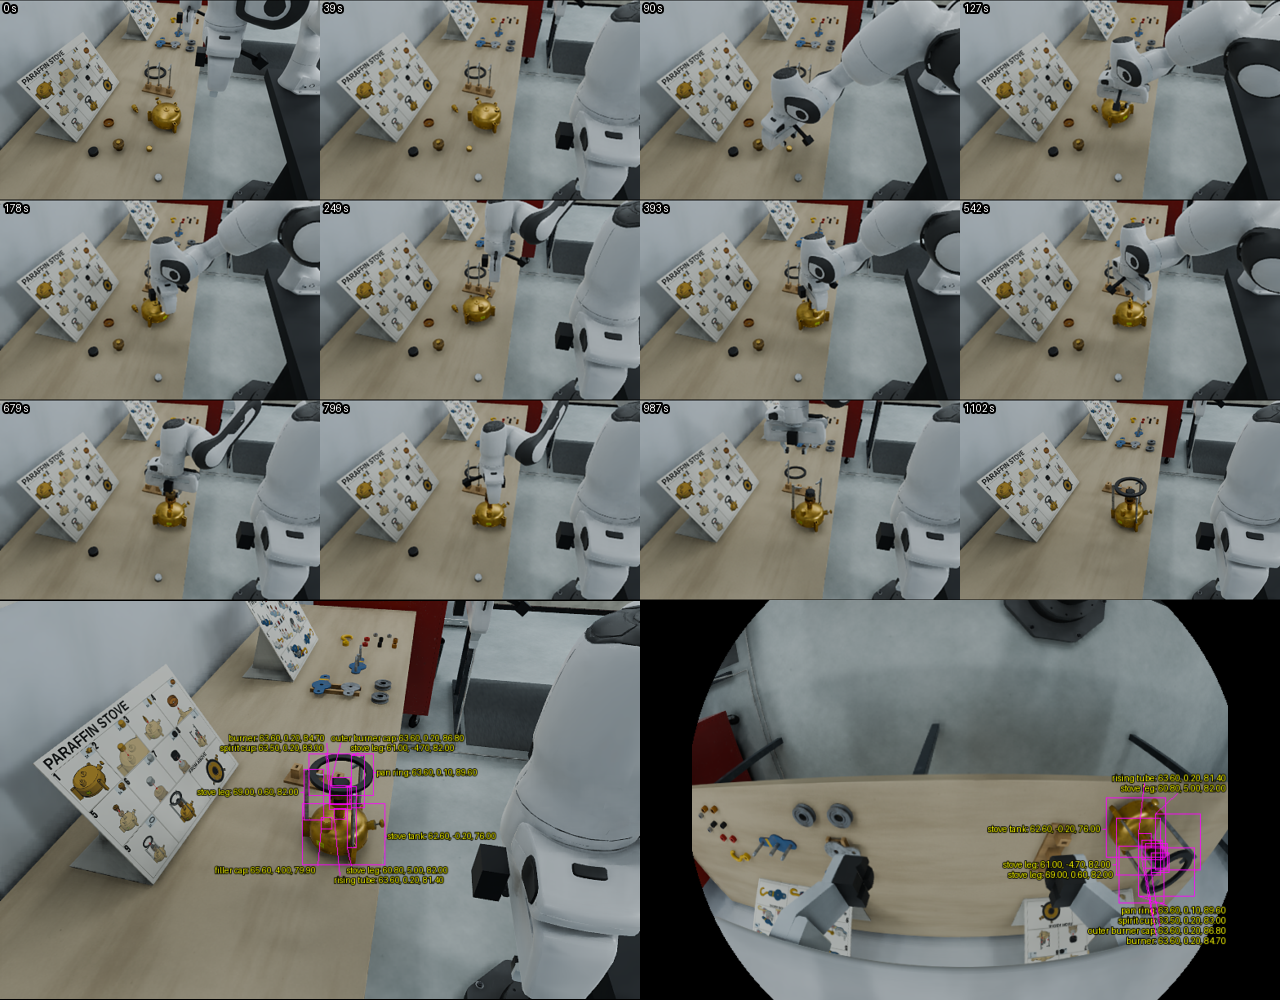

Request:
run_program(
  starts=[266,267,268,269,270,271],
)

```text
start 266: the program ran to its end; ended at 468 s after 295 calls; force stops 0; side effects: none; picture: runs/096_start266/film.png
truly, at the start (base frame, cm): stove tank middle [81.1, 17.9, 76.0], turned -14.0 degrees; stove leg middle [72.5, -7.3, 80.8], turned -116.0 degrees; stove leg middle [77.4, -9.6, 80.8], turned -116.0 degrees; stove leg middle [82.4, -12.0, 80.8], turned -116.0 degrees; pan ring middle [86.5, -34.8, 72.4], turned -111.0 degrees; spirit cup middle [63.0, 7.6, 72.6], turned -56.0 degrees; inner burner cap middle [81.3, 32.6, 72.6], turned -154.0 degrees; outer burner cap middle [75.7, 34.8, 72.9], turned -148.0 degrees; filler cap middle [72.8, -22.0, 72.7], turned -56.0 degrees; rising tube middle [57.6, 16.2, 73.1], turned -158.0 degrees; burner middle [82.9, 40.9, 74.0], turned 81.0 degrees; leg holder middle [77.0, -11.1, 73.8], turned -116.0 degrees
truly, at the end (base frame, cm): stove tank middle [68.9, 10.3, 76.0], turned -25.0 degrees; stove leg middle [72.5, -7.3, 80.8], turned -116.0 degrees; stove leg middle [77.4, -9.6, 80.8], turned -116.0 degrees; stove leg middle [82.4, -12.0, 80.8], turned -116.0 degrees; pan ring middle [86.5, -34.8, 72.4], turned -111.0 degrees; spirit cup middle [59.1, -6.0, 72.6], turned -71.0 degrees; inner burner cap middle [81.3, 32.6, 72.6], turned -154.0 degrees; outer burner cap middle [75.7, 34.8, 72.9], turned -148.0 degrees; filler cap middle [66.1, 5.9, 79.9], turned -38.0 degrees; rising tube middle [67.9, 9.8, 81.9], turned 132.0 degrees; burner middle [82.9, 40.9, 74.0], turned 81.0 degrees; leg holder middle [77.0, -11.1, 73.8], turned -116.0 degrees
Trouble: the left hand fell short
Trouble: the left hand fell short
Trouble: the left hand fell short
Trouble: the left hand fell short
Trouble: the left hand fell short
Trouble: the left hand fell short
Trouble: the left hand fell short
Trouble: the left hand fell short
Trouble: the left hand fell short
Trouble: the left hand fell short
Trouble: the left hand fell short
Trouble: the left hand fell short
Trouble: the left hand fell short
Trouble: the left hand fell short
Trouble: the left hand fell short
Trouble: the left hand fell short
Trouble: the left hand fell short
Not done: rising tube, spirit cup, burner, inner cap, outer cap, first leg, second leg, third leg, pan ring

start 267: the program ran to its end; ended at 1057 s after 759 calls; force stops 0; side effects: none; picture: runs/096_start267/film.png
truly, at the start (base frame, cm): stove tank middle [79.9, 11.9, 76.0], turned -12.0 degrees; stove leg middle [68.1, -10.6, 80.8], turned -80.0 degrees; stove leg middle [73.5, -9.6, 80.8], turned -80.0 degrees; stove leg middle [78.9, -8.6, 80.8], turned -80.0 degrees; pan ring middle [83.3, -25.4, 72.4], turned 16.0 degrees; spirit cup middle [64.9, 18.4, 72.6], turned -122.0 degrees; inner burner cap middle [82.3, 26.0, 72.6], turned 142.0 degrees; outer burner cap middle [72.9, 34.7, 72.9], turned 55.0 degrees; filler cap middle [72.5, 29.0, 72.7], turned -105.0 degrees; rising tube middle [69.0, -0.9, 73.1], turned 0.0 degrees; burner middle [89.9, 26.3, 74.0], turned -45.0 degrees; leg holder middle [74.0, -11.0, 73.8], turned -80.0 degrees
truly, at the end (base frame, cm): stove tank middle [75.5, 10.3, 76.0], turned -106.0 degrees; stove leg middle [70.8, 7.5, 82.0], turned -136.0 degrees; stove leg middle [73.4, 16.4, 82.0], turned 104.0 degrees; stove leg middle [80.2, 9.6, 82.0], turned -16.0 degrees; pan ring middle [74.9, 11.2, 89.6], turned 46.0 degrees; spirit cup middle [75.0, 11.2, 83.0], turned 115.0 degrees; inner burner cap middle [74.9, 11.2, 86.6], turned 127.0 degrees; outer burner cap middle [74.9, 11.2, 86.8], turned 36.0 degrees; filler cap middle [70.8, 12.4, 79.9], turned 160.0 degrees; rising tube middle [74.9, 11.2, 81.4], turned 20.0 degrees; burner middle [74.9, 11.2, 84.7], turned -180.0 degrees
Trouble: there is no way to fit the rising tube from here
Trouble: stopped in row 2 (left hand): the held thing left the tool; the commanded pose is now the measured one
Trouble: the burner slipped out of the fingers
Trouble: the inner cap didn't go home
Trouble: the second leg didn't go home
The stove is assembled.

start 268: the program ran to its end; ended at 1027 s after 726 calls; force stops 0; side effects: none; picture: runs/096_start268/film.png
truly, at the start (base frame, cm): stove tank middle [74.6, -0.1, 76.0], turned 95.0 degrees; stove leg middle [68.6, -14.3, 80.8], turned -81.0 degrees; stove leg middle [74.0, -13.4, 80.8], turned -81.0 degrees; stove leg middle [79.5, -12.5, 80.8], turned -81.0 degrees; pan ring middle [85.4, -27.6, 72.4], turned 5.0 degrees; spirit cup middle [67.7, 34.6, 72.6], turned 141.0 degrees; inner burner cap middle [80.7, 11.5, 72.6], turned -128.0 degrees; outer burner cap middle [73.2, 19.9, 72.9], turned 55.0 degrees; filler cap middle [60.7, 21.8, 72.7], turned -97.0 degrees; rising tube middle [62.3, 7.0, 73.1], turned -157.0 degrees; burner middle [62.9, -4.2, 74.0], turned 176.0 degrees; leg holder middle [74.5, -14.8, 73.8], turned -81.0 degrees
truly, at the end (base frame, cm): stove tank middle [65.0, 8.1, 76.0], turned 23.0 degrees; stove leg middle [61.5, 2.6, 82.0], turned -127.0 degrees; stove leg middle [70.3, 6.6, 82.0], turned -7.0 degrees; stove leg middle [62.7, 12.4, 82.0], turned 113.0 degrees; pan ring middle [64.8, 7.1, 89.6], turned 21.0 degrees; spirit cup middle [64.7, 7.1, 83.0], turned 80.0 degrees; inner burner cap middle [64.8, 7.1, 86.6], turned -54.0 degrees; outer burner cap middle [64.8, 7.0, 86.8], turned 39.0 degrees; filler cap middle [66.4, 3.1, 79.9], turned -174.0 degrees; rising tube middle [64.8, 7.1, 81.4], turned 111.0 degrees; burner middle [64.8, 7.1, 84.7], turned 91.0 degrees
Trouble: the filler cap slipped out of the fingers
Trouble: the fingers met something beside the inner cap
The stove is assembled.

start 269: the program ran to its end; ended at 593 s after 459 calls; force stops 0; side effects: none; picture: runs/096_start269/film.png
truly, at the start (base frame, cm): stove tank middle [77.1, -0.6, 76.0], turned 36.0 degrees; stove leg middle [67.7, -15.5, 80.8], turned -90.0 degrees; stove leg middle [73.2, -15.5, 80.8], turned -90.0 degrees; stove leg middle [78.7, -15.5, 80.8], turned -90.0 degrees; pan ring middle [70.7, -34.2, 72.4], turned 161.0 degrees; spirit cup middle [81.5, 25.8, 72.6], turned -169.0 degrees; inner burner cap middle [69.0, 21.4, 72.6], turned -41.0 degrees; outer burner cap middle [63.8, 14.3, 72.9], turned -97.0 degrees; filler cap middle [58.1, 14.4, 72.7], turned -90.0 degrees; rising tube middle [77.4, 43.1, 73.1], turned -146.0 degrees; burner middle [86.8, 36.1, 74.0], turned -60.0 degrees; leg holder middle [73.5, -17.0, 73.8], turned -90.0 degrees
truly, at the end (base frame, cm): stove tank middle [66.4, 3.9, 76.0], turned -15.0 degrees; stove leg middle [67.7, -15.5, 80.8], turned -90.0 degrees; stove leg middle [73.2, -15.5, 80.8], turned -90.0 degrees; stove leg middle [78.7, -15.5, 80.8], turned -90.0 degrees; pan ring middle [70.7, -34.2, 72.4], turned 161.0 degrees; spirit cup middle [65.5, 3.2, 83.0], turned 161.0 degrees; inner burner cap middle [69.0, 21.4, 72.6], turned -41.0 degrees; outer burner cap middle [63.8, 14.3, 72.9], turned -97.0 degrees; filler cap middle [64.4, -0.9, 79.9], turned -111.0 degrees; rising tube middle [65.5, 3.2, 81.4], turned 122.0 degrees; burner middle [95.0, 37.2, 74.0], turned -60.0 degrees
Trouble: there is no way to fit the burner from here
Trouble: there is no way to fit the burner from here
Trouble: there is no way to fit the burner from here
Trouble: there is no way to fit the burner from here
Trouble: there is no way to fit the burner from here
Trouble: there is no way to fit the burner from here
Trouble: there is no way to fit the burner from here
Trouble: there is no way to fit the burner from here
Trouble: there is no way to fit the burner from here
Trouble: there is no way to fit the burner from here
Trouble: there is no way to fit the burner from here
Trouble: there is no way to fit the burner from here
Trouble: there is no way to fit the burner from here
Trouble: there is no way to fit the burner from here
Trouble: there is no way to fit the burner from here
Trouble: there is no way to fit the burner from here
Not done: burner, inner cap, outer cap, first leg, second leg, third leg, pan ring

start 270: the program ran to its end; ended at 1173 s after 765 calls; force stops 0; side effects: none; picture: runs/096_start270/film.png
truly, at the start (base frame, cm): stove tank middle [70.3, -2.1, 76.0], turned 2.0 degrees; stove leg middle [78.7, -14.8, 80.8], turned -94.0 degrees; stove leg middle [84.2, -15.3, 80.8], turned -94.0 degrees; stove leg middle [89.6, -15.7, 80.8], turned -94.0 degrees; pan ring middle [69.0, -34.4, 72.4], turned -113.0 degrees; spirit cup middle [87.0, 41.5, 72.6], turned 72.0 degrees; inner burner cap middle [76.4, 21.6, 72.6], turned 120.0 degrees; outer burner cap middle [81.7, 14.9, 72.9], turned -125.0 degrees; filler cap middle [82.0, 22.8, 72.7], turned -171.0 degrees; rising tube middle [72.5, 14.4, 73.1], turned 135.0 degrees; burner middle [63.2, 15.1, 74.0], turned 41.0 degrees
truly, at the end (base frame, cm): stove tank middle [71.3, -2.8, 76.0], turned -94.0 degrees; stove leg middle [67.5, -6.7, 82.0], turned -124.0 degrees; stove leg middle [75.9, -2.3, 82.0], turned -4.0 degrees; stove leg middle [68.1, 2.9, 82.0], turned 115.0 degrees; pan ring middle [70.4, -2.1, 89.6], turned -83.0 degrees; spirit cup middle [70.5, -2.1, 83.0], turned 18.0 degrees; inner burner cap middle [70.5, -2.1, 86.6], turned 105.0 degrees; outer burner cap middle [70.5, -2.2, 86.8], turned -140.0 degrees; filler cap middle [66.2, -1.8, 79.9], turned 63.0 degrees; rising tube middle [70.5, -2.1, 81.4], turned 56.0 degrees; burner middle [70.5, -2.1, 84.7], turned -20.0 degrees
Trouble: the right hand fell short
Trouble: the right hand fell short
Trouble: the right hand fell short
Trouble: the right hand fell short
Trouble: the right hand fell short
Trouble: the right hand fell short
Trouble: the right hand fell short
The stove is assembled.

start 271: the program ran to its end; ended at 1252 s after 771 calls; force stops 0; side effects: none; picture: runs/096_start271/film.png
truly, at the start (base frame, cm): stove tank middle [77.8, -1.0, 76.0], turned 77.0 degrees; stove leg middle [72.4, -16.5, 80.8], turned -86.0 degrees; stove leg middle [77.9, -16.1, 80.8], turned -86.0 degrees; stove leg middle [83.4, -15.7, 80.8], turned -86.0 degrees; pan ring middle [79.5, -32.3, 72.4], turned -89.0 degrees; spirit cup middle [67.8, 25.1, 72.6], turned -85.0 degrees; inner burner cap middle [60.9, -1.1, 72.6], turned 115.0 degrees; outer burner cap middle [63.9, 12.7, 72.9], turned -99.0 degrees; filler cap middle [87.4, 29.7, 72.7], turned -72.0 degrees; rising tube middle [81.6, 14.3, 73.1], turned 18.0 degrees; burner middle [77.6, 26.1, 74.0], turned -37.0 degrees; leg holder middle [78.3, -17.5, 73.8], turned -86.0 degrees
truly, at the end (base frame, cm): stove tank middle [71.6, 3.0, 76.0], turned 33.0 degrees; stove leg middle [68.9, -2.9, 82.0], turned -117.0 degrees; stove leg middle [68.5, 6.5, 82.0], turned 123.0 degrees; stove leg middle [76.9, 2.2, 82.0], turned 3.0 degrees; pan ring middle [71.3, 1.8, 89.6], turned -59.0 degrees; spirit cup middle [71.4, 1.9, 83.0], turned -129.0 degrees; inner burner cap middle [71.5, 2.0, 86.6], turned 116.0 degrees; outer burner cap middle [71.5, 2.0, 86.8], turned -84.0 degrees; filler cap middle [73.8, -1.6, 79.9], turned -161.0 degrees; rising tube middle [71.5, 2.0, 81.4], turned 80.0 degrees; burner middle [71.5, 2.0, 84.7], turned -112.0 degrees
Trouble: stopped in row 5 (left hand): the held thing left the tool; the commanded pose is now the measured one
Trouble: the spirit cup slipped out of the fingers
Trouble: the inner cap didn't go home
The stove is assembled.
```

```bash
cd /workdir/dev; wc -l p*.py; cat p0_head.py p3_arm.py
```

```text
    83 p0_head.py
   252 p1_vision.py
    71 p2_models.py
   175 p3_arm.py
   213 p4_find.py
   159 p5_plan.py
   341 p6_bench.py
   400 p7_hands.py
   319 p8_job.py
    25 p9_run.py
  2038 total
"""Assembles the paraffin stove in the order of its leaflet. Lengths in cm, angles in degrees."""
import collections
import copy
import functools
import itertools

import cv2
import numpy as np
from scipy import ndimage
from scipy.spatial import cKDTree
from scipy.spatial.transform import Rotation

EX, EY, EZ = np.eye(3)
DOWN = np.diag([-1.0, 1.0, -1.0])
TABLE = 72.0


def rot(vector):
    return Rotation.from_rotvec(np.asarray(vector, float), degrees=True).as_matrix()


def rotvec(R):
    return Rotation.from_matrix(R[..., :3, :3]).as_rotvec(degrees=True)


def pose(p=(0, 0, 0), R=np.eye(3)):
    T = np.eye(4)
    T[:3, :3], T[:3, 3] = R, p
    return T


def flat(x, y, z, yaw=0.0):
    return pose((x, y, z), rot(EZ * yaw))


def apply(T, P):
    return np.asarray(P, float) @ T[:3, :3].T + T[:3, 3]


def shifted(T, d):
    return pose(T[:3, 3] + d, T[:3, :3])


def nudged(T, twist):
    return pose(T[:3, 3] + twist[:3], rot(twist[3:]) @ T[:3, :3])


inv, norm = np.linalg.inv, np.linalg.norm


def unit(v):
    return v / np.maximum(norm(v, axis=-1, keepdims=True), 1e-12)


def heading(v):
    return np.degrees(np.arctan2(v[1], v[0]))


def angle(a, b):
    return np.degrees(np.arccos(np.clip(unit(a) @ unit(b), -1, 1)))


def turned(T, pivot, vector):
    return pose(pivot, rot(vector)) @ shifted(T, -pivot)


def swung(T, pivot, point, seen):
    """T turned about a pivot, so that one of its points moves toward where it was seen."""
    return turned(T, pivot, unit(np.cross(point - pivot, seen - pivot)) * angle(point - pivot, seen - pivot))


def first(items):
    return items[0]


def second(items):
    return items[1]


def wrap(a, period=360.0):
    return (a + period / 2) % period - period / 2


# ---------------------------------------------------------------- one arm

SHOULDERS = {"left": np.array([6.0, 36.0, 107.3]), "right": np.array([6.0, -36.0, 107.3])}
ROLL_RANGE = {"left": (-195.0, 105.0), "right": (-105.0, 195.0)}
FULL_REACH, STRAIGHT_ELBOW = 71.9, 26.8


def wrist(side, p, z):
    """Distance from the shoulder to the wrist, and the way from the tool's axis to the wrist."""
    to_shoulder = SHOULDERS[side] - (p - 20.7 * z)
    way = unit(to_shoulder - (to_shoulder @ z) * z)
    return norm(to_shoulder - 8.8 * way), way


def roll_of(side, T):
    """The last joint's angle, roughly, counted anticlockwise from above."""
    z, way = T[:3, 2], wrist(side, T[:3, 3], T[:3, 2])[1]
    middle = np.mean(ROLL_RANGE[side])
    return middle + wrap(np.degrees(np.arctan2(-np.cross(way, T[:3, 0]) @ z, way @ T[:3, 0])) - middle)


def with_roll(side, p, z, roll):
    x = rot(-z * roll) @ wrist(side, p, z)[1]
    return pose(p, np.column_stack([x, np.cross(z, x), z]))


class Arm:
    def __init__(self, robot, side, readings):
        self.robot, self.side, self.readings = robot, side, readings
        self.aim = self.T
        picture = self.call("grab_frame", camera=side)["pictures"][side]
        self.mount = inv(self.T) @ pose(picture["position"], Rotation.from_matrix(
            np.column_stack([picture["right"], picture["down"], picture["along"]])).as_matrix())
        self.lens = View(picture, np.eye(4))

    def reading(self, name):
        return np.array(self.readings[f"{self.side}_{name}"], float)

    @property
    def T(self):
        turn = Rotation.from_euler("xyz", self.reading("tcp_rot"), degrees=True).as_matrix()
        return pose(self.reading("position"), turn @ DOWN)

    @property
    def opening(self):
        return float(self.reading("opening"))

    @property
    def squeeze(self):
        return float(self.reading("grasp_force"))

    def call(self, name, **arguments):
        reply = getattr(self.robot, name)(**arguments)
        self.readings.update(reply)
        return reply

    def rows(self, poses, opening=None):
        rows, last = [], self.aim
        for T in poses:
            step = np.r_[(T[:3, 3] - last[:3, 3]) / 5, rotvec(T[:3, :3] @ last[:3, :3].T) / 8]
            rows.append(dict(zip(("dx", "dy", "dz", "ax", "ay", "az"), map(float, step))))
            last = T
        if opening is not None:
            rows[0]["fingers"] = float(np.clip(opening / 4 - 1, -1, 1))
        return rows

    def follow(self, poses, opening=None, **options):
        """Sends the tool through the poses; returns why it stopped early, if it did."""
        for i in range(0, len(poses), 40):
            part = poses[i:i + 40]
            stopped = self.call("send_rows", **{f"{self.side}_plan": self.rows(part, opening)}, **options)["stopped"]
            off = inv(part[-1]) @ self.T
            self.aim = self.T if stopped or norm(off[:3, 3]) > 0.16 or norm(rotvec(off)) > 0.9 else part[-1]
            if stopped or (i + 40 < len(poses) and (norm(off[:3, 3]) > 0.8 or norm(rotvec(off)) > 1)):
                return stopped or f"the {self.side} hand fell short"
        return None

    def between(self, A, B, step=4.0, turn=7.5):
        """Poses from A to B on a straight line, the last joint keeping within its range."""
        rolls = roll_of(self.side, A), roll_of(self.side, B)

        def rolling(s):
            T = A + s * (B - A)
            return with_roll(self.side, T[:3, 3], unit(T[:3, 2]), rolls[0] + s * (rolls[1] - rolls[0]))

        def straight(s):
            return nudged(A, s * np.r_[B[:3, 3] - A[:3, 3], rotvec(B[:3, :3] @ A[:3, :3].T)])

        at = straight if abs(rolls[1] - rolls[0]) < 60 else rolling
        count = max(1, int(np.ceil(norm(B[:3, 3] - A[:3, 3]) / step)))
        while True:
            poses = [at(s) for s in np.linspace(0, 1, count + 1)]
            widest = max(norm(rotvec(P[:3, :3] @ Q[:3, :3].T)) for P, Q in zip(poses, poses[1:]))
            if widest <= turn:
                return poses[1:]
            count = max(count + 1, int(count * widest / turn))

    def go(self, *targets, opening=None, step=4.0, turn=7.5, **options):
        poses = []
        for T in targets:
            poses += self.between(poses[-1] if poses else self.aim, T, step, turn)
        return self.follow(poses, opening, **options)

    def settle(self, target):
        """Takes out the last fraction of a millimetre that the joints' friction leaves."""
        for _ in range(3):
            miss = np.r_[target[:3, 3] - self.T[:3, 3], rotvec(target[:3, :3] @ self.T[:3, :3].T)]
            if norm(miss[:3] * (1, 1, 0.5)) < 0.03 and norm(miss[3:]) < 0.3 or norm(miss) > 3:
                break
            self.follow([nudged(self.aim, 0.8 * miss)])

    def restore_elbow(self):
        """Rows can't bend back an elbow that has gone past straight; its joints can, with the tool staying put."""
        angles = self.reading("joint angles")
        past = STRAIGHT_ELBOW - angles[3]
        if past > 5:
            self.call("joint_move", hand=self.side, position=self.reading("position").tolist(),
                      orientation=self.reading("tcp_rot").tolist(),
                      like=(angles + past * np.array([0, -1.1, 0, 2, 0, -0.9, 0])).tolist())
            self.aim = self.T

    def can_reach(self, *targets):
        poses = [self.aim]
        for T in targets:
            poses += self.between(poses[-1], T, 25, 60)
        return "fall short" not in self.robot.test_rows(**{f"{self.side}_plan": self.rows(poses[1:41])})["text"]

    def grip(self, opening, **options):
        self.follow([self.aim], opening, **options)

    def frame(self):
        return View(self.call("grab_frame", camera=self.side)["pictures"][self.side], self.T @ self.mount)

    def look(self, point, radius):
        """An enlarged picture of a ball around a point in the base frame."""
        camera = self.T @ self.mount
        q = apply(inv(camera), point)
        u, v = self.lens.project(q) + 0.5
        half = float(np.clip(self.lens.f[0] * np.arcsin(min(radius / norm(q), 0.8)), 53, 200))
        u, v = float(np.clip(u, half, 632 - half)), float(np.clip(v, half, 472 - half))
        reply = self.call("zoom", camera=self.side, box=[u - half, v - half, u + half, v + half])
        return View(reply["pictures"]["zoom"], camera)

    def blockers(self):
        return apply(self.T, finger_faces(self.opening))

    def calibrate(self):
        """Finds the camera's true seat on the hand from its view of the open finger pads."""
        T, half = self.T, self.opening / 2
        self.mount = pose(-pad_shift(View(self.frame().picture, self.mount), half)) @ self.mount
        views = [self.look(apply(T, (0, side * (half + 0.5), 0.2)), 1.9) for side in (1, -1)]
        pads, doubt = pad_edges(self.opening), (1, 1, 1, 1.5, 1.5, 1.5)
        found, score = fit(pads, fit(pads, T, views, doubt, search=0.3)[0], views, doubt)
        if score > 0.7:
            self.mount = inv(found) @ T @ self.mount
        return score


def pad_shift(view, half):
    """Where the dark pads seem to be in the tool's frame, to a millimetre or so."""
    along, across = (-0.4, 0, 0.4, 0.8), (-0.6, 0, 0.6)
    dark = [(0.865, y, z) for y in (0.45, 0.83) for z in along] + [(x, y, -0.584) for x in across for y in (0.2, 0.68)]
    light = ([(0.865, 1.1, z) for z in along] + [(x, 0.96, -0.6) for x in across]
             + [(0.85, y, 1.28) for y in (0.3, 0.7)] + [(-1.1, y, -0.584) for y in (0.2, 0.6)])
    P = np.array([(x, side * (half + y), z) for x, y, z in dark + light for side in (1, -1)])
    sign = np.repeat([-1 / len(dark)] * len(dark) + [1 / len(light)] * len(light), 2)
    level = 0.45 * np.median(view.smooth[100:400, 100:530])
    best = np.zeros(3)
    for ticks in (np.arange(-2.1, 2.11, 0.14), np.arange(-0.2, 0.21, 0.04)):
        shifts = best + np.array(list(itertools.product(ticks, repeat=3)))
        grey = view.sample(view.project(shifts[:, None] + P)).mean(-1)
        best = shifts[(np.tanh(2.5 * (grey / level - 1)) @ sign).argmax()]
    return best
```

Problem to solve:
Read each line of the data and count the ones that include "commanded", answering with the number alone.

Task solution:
2